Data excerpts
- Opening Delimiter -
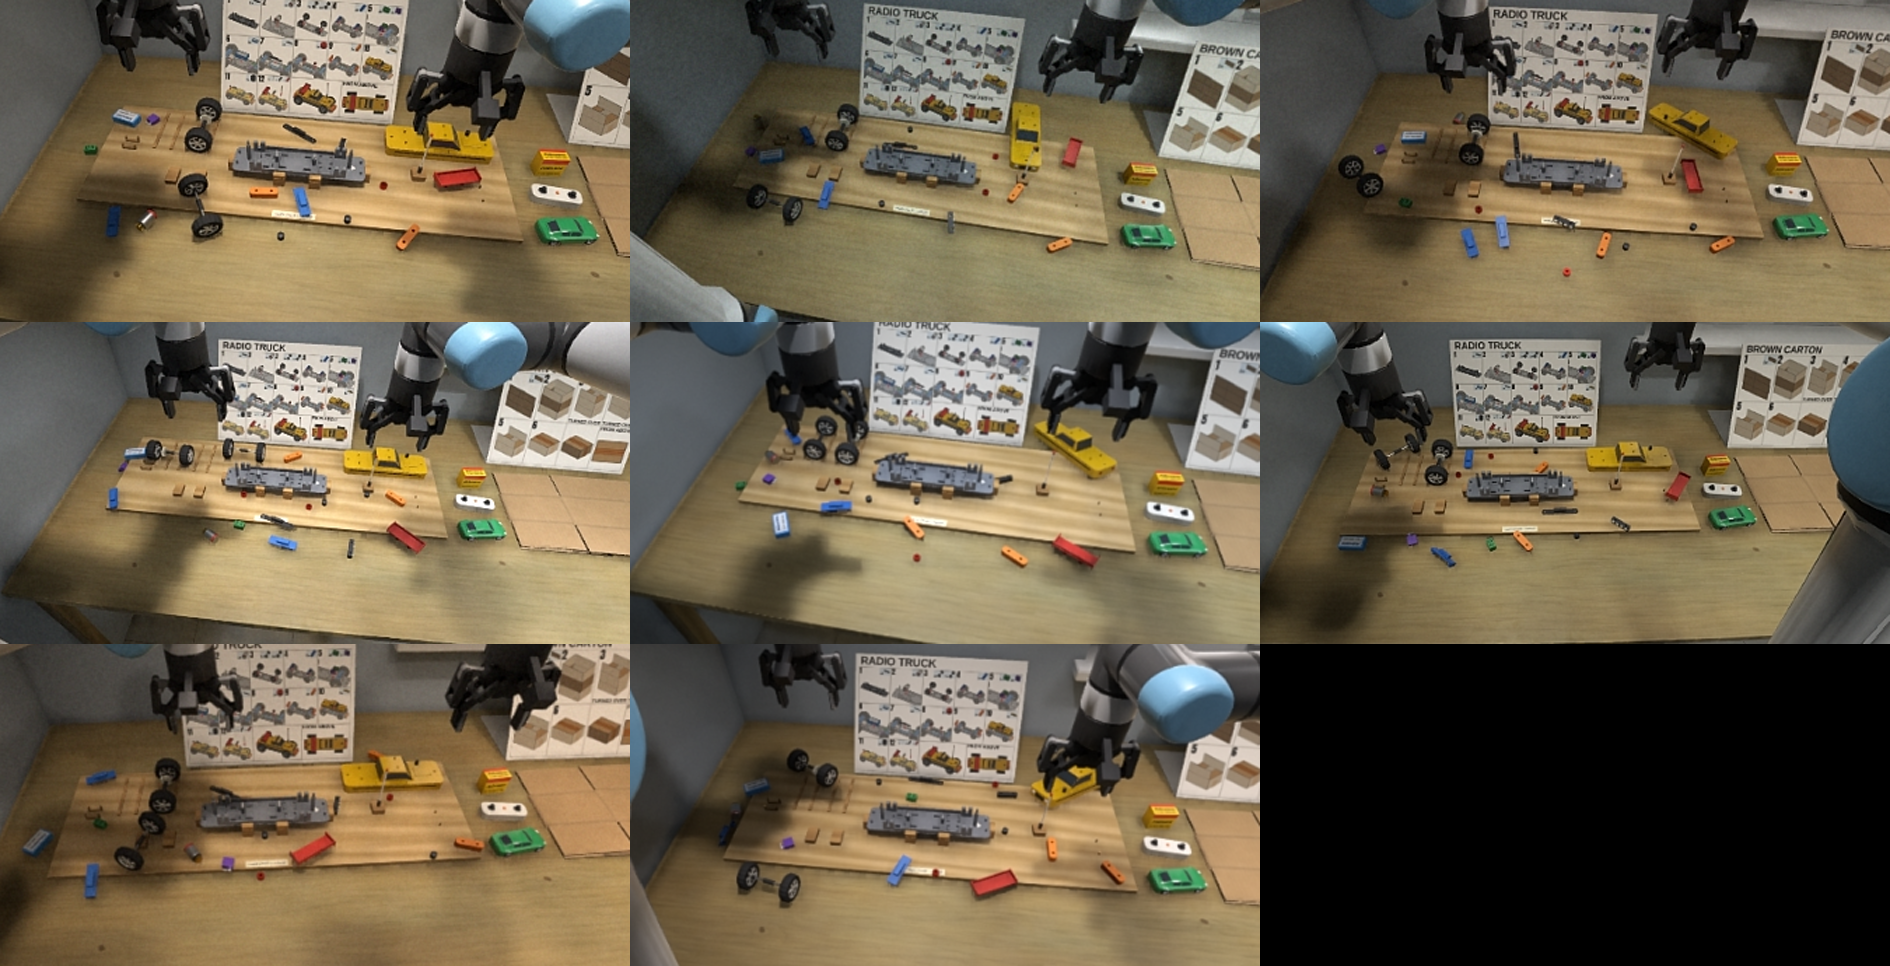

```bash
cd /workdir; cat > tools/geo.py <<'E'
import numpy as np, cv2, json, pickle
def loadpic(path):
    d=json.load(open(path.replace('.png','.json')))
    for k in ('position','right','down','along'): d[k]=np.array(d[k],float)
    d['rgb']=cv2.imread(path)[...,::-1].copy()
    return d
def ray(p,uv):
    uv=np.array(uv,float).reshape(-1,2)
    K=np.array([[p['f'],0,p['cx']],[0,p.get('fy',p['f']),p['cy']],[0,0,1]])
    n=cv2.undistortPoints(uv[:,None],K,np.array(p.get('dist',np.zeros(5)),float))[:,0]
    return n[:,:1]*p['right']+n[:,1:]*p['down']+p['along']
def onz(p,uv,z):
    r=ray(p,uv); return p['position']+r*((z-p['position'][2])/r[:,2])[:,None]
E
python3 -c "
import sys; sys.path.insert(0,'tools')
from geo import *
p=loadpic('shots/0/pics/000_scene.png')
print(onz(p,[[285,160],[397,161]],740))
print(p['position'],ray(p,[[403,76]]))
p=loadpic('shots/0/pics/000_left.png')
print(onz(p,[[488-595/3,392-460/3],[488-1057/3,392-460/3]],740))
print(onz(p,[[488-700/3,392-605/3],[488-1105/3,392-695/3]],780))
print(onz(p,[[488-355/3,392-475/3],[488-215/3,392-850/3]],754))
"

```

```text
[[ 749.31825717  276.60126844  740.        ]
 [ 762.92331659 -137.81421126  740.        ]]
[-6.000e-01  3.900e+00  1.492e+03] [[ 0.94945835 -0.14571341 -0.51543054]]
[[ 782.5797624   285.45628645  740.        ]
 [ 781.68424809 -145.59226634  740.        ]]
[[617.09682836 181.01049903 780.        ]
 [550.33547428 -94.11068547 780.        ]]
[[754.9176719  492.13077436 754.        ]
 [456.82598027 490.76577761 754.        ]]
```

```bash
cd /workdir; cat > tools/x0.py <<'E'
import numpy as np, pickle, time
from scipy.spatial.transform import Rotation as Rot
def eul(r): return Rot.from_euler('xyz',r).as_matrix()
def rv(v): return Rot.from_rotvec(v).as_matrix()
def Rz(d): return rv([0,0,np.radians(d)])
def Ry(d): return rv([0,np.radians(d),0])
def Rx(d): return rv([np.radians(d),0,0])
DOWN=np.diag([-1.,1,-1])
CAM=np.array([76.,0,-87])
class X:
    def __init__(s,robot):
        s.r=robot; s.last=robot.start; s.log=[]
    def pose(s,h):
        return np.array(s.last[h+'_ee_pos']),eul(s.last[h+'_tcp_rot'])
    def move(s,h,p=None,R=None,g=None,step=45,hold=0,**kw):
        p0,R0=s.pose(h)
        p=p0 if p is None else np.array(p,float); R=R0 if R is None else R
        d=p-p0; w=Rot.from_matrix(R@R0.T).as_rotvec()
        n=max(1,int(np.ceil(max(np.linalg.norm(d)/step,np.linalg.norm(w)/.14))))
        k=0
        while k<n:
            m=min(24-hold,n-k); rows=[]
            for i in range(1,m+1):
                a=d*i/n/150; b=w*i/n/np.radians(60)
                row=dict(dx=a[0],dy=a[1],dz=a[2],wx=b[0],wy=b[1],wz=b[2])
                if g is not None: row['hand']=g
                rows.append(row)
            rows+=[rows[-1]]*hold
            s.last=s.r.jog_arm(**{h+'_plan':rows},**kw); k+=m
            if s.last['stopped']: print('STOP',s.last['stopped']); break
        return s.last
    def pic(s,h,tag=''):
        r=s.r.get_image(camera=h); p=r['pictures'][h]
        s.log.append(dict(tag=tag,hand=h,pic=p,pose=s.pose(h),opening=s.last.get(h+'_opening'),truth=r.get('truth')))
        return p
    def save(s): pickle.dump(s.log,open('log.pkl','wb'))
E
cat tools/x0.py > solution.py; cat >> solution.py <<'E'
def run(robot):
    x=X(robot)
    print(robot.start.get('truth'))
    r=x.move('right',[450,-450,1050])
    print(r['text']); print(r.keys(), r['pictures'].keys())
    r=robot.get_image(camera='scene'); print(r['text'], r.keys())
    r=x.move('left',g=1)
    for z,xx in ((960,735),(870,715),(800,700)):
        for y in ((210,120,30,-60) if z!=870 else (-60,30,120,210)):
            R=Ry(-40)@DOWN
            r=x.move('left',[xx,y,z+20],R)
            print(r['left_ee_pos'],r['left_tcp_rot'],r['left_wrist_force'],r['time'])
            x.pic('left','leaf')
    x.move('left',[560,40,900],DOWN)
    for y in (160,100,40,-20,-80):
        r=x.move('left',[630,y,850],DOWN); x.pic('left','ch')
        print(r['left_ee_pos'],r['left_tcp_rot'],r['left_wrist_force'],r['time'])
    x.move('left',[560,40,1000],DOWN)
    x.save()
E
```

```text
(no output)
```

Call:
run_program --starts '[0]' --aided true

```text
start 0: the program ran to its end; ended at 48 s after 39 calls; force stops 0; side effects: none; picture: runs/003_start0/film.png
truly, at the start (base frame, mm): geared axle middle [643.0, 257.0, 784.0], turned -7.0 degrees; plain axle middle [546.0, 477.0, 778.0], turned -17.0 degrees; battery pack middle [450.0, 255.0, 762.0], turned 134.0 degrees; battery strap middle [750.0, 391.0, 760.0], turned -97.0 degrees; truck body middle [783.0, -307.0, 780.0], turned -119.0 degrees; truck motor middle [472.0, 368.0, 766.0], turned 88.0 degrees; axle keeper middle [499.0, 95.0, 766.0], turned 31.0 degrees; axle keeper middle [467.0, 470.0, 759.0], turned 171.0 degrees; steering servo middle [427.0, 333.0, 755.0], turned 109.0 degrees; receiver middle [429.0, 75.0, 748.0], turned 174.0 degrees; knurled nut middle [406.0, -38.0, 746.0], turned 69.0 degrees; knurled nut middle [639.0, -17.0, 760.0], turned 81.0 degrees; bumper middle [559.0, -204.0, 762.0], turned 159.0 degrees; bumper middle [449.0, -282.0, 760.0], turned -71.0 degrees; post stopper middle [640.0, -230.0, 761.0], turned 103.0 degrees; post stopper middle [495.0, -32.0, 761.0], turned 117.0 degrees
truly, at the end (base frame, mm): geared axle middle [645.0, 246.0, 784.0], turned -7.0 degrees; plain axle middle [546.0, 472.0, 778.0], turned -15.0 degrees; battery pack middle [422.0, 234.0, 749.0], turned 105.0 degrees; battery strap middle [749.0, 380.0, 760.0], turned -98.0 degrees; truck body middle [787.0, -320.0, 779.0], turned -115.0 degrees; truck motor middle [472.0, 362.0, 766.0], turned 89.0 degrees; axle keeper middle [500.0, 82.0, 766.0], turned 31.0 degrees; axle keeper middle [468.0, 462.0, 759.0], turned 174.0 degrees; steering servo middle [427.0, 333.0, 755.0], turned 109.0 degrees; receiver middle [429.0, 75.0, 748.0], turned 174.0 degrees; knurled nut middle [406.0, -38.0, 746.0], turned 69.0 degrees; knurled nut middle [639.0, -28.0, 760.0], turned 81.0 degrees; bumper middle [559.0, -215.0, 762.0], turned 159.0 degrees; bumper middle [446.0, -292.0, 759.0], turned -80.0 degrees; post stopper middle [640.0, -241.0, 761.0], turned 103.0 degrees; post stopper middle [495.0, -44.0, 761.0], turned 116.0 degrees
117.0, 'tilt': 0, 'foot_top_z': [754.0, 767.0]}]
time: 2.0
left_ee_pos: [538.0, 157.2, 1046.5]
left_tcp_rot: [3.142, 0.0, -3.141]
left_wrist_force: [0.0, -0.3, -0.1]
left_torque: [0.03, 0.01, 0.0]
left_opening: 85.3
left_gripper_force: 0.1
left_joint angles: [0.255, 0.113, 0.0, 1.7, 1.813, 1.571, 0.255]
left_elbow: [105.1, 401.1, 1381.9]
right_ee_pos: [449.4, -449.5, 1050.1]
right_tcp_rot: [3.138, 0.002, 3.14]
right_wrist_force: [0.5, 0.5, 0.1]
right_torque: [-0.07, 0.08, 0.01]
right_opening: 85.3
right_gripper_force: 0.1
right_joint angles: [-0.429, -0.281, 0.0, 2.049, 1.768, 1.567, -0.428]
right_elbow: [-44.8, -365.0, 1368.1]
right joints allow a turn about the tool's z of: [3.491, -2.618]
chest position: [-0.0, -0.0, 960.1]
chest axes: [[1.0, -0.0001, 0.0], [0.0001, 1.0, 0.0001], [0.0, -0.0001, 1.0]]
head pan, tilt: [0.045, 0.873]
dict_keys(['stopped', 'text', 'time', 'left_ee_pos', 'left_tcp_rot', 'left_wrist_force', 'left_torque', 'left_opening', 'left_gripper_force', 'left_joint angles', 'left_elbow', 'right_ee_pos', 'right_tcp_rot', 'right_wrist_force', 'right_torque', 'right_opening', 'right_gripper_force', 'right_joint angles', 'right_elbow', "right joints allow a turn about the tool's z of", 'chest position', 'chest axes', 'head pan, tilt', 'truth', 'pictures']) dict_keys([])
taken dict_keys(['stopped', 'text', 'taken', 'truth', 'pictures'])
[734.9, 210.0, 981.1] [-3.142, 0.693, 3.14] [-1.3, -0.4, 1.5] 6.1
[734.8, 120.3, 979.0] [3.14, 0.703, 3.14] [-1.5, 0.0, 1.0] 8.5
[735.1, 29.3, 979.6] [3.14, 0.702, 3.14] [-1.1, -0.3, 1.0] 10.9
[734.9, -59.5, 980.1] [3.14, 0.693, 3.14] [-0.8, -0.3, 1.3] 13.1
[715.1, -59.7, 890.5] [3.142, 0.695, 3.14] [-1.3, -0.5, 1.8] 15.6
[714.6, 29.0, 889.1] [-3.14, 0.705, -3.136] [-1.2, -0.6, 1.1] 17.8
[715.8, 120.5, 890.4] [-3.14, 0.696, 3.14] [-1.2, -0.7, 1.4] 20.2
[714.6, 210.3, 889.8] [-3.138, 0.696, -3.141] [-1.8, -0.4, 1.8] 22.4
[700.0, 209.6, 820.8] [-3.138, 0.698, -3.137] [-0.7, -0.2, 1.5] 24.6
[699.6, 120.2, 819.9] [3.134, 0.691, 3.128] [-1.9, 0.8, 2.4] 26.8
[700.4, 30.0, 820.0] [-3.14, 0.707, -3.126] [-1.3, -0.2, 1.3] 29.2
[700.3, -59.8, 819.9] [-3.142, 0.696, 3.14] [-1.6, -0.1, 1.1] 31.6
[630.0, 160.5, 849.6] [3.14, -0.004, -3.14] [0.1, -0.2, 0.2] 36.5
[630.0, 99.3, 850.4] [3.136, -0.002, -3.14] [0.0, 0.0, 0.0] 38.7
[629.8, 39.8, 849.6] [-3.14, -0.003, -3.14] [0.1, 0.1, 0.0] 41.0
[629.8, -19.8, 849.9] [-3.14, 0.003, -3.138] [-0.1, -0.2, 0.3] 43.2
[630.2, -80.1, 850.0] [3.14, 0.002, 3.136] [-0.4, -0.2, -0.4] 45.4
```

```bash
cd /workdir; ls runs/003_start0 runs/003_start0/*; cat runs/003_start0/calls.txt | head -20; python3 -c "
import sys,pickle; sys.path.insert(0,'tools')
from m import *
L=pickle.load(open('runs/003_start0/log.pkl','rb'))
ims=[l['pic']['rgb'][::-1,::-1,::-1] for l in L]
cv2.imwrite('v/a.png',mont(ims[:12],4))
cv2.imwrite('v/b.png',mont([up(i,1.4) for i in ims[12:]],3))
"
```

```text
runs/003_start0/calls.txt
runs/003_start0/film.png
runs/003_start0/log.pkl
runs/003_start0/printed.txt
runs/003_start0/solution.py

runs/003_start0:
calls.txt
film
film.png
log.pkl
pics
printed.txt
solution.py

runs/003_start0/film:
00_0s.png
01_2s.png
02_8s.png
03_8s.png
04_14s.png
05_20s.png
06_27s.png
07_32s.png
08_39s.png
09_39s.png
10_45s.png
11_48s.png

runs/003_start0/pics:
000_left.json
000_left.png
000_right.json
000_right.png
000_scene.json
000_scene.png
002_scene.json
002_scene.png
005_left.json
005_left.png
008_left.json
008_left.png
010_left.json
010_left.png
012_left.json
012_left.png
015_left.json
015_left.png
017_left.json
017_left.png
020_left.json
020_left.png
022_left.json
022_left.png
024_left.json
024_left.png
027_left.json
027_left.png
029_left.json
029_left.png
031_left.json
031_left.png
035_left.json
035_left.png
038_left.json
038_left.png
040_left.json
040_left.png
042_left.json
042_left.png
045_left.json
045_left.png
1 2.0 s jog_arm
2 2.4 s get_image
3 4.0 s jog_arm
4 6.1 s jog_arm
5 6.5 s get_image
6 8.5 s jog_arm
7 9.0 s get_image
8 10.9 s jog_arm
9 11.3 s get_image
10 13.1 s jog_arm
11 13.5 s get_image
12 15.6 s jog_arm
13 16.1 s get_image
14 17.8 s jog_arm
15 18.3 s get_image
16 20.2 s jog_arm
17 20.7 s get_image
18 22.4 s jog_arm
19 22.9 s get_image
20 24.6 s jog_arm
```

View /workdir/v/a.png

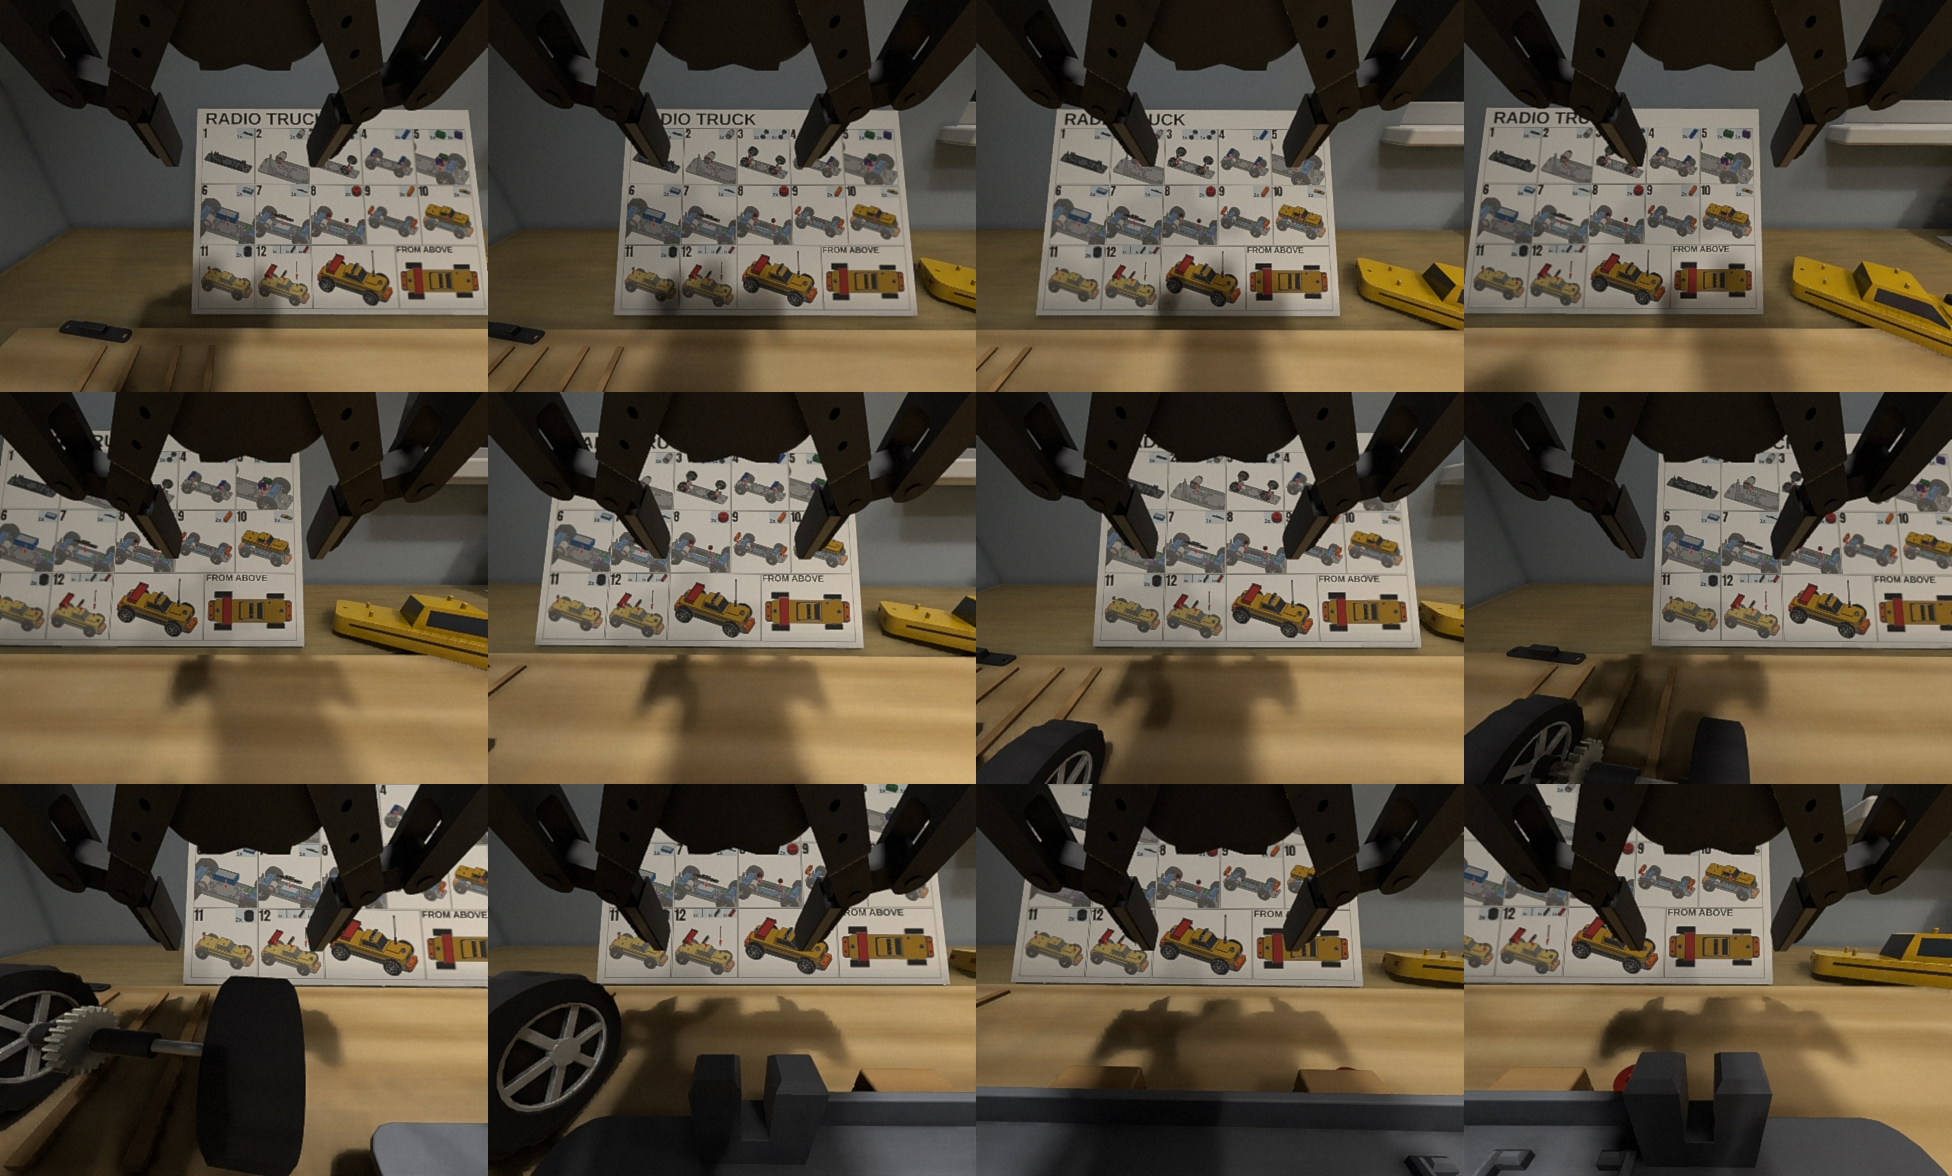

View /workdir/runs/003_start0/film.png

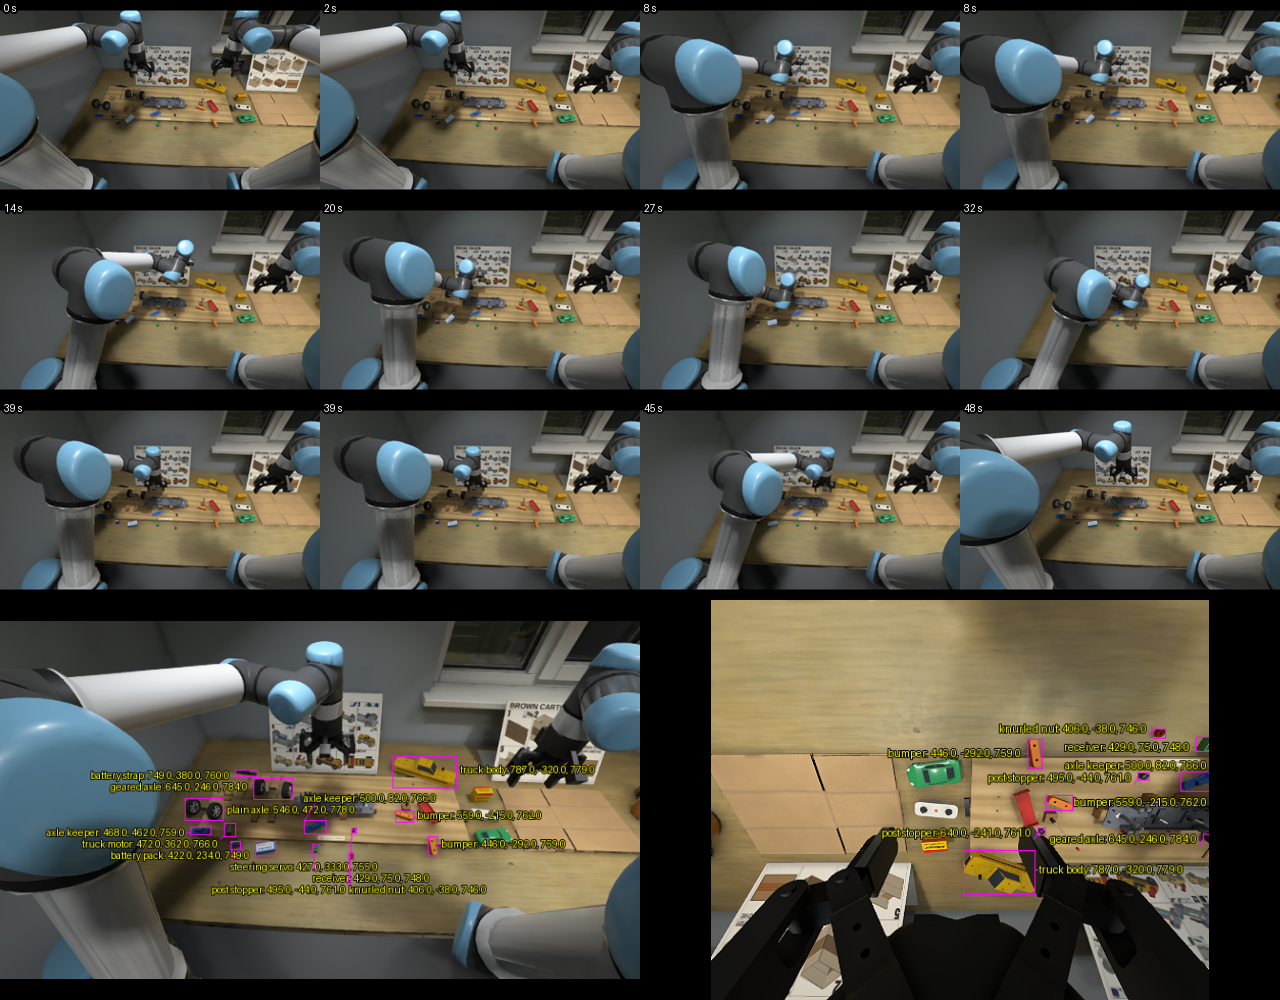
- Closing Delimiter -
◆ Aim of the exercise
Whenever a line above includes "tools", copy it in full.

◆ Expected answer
cd /workdir; cat > tools/geo.py <<'E'
import sys; sys.path.insert(0,'tools')
cd /workdir; cat > tools/x0.py <<'E'
cat tools/x0.py > solution.py; cat >> solution.py <<'E'
import sys,pickle; sys.path.insert(0,'tools')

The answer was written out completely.